‘Jazz in the Fight for Civil Rights’ discussed the music genre’s role in activism
Jazz music, rooted in African-American culture, has captured the history through the civil rights movement.
February 11, 2019
“Southern trees bear strange fruit
“Blood on the leaves and blood at the root
“Black bodies swinging in the Southern breeze
“Strange fruit hanging from the poplar trees”
Tina Haase Findlay sang the lyrics to a song Billie Holiday put her stamp on, “Strange Fruit,” during UI Associate Professor Damani Phillips’ program “Jazz in the Fight for Civil Rights,” which took place Feb. 9.

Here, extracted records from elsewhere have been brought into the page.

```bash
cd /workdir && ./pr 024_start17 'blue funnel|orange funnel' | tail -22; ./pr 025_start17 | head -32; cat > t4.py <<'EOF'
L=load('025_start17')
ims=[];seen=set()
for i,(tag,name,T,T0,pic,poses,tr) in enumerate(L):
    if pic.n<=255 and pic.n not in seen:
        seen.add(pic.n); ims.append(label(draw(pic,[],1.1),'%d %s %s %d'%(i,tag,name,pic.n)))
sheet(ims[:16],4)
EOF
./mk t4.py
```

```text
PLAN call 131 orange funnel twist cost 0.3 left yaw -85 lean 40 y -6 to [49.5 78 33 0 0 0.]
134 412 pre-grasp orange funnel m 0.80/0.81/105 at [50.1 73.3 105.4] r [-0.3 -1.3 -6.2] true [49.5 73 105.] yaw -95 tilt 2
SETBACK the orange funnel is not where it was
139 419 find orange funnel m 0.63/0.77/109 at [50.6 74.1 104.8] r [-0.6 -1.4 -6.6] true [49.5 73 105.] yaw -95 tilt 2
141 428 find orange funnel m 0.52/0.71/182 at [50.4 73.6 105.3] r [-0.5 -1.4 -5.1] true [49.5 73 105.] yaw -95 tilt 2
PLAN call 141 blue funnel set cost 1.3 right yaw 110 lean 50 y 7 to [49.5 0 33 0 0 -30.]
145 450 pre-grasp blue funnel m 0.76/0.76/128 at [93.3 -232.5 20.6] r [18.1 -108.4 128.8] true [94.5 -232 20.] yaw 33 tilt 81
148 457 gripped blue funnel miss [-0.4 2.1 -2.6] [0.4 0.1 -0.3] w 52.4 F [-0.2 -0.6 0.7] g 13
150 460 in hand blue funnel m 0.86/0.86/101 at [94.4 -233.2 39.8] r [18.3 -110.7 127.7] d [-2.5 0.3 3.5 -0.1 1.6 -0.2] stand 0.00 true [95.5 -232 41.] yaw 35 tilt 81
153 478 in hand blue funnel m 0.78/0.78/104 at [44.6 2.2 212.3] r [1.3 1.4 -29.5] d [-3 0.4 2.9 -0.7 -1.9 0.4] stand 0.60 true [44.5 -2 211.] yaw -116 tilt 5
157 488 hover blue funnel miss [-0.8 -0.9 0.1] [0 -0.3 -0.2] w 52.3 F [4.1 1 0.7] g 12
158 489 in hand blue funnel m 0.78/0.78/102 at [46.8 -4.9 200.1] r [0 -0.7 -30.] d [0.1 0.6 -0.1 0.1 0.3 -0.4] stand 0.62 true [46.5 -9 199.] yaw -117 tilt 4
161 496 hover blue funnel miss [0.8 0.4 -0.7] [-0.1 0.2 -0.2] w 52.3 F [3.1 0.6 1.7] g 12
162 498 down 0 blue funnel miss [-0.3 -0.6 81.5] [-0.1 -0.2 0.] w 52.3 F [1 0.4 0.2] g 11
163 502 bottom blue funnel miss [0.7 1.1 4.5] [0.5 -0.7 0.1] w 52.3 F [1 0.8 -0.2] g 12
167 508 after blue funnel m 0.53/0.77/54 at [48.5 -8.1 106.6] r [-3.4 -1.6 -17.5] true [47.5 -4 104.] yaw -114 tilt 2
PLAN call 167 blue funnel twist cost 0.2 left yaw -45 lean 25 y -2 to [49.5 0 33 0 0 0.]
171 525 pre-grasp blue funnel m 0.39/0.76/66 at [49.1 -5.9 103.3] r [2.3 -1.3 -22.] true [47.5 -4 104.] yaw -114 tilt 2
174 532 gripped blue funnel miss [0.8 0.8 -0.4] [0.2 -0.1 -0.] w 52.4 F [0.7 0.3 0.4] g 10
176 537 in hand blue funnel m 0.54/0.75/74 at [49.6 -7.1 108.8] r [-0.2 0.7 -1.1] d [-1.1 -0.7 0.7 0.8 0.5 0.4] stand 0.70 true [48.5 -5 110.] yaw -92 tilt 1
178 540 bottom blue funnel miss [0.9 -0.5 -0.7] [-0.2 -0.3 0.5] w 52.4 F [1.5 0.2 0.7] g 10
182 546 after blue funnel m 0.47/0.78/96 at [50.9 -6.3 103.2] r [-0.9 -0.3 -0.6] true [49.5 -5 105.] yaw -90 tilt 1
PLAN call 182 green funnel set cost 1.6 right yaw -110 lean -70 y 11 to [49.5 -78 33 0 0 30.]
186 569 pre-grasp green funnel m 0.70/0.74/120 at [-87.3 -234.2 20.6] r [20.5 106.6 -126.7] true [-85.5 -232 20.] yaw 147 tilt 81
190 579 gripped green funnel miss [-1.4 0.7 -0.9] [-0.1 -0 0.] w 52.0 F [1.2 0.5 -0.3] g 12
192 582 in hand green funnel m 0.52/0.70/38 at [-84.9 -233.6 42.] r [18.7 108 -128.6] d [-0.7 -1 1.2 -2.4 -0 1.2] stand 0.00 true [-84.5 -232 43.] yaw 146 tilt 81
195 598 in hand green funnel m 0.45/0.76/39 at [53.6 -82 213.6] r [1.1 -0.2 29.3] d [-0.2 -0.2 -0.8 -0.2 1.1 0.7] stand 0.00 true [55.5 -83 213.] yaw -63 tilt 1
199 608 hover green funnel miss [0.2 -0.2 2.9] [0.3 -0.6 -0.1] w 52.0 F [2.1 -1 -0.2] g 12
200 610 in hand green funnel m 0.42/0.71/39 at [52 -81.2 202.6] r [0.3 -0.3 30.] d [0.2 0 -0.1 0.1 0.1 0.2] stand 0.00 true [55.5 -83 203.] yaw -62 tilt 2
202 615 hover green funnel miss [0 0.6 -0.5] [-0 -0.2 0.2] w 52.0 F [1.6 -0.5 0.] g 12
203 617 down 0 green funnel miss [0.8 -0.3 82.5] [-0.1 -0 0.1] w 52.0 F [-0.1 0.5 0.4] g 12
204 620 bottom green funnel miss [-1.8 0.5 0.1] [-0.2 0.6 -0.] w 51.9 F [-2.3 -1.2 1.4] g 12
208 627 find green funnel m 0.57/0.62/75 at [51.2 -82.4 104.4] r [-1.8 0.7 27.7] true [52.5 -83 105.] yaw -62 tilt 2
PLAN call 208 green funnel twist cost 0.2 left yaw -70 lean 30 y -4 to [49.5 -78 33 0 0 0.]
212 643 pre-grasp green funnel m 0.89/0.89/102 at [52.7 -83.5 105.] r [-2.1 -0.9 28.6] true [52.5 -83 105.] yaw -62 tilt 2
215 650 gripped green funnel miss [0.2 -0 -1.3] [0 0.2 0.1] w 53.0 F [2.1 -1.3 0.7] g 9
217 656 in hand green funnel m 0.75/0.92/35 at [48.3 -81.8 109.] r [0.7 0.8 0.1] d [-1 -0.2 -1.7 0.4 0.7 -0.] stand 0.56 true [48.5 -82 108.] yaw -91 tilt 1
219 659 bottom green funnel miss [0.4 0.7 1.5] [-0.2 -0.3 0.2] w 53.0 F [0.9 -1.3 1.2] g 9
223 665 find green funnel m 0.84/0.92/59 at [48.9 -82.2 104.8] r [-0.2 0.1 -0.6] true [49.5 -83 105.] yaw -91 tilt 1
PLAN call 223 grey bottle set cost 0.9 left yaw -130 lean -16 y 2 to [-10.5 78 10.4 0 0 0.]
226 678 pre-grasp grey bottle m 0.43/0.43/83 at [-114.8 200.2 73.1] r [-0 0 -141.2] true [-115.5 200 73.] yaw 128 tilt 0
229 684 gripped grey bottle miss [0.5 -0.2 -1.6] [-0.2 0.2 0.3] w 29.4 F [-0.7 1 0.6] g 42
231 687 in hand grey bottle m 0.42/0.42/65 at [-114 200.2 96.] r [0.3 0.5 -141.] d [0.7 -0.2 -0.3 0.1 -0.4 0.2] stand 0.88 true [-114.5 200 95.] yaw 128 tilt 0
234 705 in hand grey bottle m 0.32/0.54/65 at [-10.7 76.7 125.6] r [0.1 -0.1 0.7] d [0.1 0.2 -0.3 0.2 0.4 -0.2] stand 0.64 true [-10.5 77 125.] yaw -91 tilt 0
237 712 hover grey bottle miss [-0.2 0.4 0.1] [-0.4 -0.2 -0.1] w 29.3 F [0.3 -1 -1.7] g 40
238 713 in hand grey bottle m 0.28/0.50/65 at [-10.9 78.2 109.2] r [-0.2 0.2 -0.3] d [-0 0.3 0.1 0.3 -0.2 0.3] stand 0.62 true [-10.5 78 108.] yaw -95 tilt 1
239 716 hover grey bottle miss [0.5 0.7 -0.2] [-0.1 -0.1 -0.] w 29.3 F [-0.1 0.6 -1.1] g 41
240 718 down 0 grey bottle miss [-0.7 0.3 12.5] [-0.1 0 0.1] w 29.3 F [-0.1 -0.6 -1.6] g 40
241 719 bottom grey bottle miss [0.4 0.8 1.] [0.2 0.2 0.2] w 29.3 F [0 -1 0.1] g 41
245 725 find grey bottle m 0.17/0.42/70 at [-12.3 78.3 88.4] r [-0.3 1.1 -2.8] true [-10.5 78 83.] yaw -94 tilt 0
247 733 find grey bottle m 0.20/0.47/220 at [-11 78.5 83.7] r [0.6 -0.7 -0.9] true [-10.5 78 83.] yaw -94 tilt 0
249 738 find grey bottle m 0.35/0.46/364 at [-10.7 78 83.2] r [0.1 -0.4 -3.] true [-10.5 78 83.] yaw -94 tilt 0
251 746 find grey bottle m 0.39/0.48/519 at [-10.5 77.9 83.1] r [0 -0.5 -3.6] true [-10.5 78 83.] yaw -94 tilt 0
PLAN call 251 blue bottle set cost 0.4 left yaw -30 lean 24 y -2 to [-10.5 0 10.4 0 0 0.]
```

Haase Findlay’s heart-wrenching song was accompanied by a lynching photo, taken in black and white, depicting two young black men hanging from a tree with white onlookers staring up at them. The song ended, Findlay lowered her microphone, and the audience erupted in applause. Phillips, an associate professor of Jazz and African-American Studies at the University of Iowa, began to speak.
“Black American music has been an accompaniment to the struggle that African Americans have faced in American history,” Phillips said. “It has served as an unofficial anthem for the movement for equality, and the African American condition in this country. [Jazz is a] direct reflection of the life, cultural cues, tastes, and attributions of African Americans. Jazz and black culture share a relationship … it is difficult to imagine either existing as they are today without the other.”
Haase Findlay and the Turner Center Jazz Orchestra punctuated the lecture by performing famous jazz pieces including “Strange Fruit,” “Black, Brown, and Beige Suite,” “Fables of Faubus,” “Mississippi Goddamn,” and “Alabama.”
Phillips’ goal with his presentation is to remind the younger generation to never forget the horrific events that accompany African American history and to show how jazz has helped, and continues to help, the fight for civil rights.
“The fact remains that jazz would not and could not exist without the turbulent relationships African Americans had to overcome,” Phillips said. “[It was born from a] need for black culture to escape the circumstances from which it existed, the deep-seated desire for black culture to be seen as an artistic and intellectual contributor to society.”
Phillips noted that African Americans used music in hopes of being seen as equal, intelligent people who possessed artistic imagery and musical substance. One of the most touching pieces, “Strange Fruit,” was popularized by the famous artist Billie Holiday.
RELATED: A brief history of jazz in Iowa
“ ‘Strange Fruit’ was the first jazz song that speaks openly about civil rights,” Phillips said. “Specifically, [it was used] as a protest of lynchings. Billie Holiday recorded the song in 1939. Singing it made her fearful about retaliation, but she continued to sing the piece because the imagery reminded her of her father.”
He noted that when Holiday performed it, there were strict rules she followed. It had to be the last song in her set, the room had to be in complete darkness, and there was no encore.
For another piece, “Fables of Faubus,” Phillips stepped away from the podium and joined the jazz orchestra, his deep voice pushing against the dark red walls of the auditorium as it crescendoed and cried out with the brass. The audience rocked and clapped, mesmerized, as Phillips picked up a black and gold saxophone and performed a powerful solo that trilled and flowed between and above the other instruments.
The most important takeaway he said he hoped to give his listeners was the awareness that music and culture are heavily a part of each other.
“There are basic events in American history that young people just don’t know. I teach classes in black culture and black music, and folks have no idea about these events that occurred,” Phillips said. “A lot of this is very common sense and awareness. It is designed that way on purpose, it is meant to be accessible. Instead of having to deal with the reality, people act like it doesn’t exist. [Racism] is not an isolated recent incident; this has carried on for hundreds of years.”
Phillips calls on the younger generation to step up and face the problems.
“Until we look reality in its face, how can we know where to go next?” he said, addressing the younger members of the crowd. “Open your eyes. Get away from the micro, and look at the macro. If we want to understand our place in this world and country, we have to understand our context, in 2019.”